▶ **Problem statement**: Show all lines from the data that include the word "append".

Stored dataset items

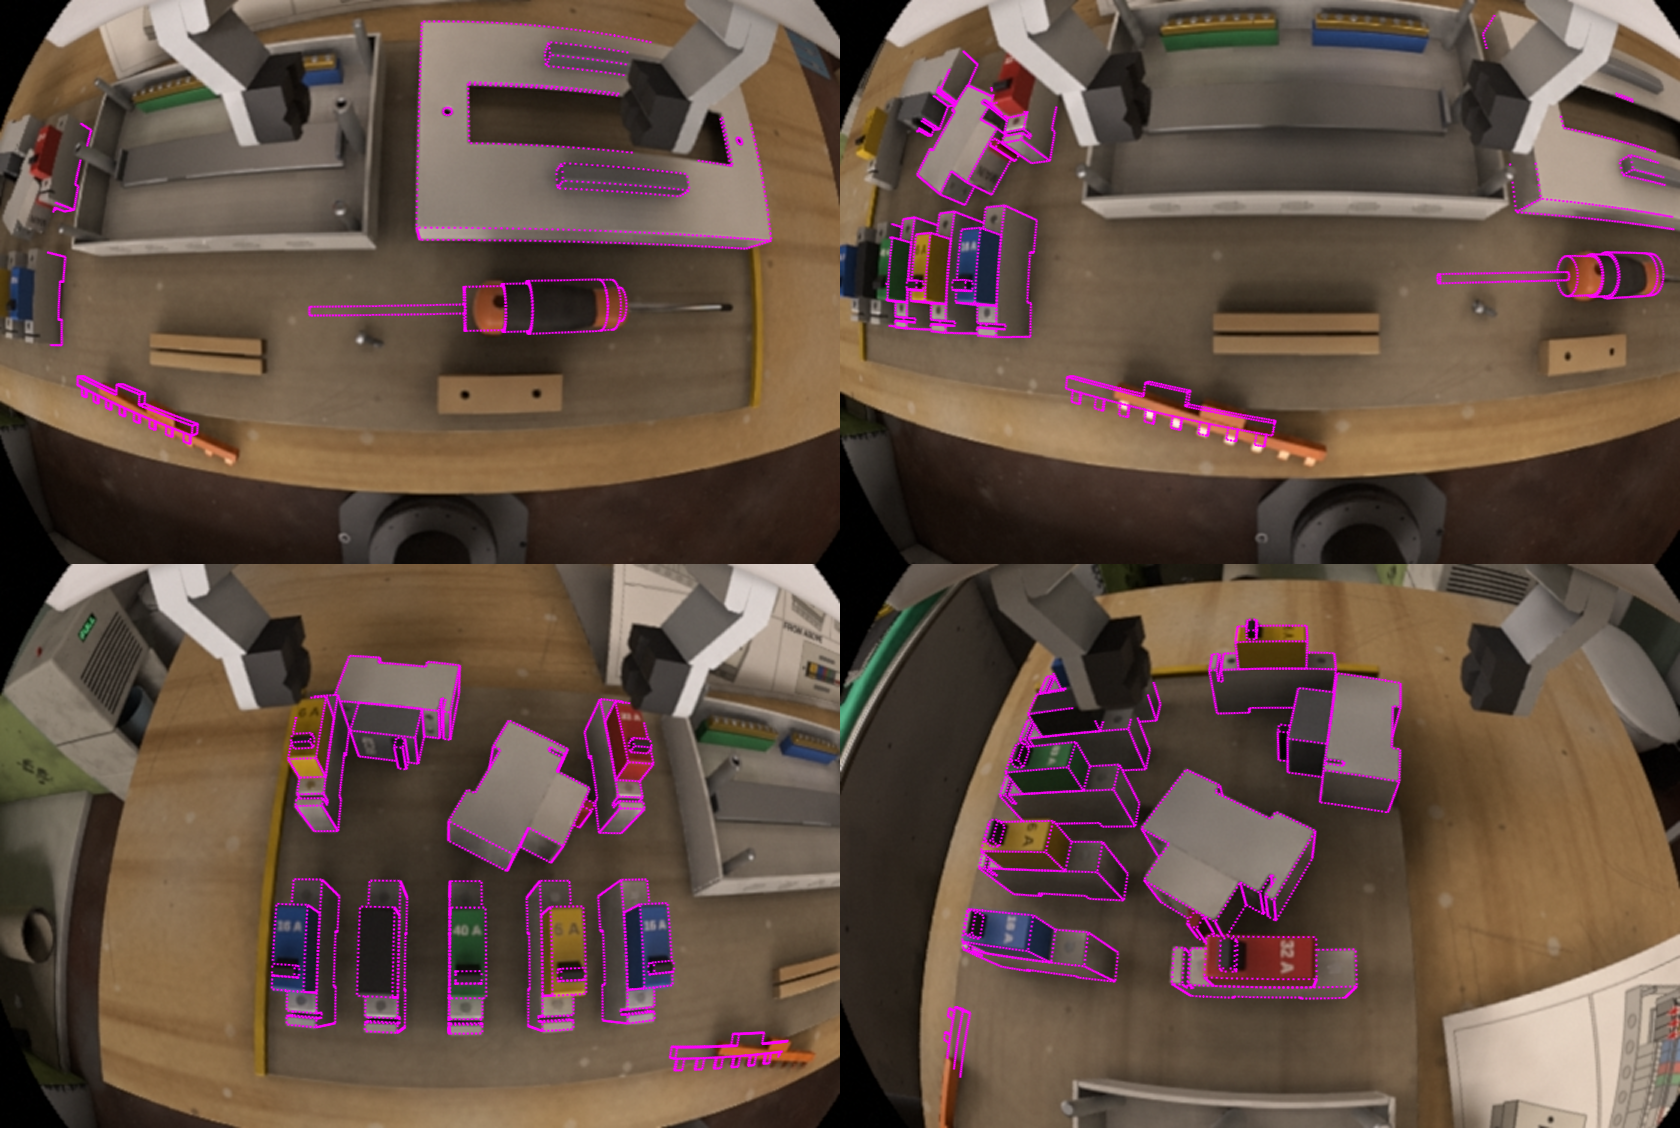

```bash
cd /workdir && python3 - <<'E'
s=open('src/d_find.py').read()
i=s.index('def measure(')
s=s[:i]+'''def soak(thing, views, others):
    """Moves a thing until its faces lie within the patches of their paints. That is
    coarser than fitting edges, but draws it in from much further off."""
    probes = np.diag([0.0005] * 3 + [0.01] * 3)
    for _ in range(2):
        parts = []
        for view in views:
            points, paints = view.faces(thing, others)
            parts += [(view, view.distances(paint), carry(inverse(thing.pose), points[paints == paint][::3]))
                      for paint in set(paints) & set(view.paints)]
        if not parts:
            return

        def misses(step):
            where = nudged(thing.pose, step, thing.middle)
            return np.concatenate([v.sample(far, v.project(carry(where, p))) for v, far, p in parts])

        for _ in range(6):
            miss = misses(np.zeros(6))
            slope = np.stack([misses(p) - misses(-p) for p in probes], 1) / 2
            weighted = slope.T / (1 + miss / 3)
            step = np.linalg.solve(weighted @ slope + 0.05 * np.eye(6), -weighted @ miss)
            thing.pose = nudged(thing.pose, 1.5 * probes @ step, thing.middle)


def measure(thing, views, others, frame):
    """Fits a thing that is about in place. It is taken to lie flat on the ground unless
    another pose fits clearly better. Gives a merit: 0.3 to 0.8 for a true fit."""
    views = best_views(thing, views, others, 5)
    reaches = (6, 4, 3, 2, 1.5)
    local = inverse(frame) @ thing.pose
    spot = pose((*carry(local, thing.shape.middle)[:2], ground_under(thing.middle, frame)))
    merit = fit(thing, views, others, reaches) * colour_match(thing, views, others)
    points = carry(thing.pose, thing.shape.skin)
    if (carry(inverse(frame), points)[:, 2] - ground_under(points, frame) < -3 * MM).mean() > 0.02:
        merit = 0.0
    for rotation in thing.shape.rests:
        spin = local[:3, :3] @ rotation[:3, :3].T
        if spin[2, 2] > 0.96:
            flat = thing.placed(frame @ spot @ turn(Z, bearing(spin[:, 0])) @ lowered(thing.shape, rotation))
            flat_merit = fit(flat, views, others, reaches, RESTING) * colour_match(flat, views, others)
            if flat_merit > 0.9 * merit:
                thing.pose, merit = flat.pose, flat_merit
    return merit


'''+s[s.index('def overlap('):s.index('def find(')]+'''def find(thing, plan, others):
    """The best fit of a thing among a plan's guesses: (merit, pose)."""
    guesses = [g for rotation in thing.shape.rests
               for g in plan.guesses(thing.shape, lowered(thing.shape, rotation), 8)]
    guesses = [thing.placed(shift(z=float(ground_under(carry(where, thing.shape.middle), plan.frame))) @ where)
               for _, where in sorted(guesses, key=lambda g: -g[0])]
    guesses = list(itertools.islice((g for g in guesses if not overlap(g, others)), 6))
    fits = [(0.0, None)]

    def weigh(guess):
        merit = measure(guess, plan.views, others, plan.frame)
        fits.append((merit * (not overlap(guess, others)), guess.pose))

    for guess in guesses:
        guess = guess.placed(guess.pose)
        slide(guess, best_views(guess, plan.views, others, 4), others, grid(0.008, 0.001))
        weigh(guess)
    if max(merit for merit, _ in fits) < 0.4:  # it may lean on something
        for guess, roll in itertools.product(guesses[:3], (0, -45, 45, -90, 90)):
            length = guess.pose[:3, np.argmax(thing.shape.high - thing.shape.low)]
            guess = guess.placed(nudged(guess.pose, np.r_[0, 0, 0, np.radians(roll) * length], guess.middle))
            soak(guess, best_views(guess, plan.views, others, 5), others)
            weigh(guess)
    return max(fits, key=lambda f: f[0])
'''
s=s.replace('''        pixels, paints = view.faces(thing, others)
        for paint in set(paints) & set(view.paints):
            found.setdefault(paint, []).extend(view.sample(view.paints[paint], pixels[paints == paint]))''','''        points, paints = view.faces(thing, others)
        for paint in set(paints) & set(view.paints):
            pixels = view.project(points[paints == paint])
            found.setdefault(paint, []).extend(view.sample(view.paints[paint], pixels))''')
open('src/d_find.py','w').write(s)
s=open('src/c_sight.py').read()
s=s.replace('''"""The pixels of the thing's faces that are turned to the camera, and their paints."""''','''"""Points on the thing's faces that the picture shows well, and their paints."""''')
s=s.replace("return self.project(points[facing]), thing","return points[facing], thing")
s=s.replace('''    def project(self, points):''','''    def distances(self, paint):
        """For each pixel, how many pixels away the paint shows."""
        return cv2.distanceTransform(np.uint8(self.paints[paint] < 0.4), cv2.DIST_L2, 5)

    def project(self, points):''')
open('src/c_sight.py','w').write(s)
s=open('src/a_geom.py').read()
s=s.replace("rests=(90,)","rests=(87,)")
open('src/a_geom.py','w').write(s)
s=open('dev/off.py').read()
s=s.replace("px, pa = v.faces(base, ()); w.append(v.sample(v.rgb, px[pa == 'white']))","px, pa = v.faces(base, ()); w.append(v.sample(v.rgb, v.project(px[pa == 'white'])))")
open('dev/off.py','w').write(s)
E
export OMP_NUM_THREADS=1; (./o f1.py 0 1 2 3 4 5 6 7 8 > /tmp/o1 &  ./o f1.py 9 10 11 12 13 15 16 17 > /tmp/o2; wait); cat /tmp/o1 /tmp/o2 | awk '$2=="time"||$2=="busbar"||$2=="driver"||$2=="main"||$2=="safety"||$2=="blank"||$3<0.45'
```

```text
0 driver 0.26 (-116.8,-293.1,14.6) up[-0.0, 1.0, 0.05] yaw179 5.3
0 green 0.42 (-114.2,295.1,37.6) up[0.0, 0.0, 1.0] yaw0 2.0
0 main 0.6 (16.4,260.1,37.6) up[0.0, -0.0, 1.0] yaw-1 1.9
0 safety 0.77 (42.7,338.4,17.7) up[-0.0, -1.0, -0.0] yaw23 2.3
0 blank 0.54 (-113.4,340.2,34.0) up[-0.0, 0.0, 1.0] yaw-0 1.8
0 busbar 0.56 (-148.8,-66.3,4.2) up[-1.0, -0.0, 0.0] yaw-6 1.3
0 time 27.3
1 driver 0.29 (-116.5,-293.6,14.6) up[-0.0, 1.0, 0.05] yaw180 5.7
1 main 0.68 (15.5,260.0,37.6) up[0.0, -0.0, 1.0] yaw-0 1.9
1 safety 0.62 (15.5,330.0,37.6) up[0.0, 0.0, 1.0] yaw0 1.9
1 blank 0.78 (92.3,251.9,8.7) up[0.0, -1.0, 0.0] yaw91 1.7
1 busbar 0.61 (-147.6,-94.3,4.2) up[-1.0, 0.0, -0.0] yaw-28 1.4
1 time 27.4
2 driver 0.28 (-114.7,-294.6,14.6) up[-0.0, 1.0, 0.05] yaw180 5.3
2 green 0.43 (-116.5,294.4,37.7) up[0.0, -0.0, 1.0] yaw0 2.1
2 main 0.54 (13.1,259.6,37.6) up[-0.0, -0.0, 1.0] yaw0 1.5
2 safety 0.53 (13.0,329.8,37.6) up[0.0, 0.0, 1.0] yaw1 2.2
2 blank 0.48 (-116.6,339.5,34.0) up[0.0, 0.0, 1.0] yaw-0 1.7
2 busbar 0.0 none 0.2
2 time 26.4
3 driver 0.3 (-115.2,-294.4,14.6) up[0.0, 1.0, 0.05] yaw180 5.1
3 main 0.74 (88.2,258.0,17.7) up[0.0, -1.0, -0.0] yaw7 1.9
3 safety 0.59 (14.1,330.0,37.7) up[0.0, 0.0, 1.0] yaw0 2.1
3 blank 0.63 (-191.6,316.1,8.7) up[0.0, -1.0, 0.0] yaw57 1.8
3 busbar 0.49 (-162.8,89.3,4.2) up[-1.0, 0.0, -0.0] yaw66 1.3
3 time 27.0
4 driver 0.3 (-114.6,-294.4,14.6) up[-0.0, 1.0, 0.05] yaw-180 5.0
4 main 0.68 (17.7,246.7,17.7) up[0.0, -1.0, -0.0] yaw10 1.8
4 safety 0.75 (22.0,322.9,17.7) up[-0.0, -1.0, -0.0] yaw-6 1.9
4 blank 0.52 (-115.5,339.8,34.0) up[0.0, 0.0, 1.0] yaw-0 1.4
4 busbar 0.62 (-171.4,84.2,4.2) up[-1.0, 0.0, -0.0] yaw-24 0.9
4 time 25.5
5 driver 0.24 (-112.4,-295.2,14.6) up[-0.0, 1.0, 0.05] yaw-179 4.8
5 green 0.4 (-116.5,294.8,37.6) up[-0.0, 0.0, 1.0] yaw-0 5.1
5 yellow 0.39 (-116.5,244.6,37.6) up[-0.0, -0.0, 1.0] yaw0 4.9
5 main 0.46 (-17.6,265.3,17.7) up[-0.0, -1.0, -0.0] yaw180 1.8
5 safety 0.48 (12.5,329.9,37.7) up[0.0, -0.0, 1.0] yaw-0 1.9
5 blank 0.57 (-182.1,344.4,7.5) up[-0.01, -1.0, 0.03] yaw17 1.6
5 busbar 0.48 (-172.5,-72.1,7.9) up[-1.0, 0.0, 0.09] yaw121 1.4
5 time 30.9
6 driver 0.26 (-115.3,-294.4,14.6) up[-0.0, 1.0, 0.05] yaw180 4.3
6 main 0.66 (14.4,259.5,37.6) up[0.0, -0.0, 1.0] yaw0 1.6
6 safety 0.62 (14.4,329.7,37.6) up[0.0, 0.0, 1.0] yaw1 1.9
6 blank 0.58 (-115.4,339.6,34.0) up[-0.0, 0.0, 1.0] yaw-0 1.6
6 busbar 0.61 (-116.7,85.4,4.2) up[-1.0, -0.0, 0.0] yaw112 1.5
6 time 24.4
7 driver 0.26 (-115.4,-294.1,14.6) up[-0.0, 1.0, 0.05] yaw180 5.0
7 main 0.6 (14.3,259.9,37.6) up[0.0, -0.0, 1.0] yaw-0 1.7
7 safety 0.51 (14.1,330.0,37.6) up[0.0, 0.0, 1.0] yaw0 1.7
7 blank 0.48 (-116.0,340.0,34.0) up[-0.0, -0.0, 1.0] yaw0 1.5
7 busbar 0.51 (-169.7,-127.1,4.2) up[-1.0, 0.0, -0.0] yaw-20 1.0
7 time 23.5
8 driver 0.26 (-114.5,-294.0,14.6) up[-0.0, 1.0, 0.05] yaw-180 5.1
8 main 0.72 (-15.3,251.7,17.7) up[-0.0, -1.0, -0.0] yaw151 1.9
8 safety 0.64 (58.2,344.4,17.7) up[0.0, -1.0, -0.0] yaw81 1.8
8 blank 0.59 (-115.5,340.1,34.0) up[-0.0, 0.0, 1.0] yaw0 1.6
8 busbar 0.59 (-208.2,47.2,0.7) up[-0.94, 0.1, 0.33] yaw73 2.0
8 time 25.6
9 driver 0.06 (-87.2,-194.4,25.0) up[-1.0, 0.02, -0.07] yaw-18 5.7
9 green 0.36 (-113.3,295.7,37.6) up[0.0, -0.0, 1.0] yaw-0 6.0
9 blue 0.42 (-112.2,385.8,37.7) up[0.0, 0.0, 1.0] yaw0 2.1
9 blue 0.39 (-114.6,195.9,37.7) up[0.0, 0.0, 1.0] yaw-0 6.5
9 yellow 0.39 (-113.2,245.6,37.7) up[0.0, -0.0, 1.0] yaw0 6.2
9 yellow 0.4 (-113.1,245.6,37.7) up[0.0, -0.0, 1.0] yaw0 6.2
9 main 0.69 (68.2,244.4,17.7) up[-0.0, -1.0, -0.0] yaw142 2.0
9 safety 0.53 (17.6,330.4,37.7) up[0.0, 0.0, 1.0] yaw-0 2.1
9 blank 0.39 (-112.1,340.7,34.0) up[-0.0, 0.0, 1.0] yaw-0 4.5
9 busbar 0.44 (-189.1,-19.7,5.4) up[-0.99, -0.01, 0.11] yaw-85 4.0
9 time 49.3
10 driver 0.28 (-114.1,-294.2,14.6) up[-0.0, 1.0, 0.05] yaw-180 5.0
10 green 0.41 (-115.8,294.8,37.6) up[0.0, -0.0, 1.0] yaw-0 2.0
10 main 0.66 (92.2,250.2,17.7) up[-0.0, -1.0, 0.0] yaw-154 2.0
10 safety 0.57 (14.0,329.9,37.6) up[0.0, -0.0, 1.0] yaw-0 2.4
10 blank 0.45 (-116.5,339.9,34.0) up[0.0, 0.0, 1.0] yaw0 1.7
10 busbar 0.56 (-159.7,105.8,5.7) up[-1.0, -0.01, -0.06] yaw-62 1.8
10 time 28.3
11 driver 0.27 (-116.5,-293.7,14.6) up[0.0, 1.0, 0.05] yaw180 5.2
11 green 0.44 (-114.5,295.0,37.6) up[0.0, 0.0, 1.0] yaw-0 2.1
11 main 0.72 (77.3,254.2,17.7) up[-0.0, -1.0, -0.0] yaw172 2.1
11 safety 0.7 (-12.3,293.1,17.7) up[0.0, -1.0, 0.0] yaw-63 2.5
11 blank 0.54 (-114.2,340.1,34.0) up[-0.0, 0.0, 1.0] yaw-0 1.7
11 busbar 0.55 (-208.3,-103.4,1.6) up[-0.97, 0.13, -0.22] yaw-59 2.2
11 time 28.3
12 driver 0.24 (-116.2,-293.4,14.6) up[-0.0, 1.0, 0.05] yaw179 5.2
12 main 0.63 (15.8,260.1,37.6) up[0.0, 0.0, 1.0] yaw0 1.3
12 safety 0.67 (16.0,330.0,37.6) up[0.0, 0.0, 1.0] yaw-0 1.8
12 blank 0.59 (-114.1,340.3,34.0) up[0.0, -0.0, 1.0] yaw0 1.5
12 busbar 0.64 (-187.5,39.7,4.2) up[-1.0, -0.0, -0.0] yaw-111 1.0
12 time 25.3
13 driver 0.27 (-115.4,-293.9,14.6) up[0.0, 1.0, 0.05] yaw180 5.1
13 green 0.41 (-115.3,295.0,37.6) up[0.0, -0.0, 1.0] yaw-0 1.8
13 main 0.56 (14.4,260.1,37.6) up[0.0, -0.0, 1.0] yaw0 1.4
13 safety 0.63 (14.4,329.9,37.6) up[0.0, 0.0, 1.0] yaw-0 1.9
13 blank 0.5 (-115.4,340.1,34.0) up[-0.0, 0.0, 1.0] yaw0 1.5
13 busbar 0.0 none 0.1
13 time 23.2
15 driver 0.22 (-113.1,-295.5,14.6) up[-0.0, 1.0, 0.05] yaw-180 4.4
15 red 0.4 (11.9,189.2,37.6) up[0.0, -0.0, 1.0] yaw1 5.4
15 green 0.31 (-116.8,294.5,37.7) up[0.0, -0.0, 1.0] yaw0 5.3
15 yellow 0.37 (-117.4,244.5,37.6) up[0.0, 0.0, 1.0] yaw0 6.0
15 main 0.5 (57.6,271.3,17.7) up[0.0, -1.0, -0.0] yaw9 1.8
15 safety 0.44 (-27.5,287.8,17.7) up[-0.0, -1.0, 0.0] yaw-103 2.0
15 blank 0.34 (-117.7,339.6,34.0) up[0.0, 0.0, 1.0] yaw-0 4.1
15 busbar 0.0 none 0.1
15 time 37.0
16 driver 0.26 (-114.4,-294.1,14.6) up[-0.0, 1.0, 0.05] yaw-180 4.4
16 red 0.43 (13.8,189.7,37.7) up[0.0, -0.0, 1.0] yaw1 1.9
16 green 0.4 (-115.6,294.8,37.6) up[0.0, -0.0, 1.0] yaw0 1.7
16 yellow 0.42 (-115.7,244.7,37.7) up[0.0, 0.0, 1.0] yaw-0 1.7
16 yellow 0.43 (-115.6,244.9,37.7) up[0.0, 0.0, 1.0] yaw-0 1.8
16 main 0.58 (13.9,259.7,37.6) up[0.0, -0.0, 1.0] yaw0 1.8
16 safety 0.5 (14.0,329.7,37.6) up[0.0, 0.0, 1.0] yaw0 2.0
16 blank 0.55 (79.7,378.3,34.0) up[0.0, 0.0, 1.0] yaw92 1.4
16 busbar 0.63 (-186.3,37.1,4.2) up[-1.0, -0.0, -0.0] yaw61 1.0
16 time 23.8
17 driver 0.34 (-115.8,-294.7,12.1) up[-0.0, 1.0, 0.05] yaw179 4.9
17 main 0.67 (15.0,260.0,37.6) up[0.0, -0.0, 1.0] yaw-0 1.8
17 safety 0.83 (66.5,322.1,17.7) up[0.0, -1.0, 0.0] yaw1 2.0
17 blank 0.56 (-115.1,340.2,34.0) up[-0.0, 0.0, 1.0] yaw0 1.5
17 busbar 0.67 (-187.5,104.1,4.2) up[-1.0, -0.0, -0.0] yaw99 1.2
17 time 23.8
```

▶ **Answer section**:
        fits.append((merit * (not overlap(guess, others)), guess.pose))
s=s.replace("px, pa = v.faces(base, ()); w.append(v.sample(v.rgb, px[pa == 'white']))","px, pa = v.faces(base, ()); w.append(v.sample(v.rgb, v.project(px[pa == 'white'])))")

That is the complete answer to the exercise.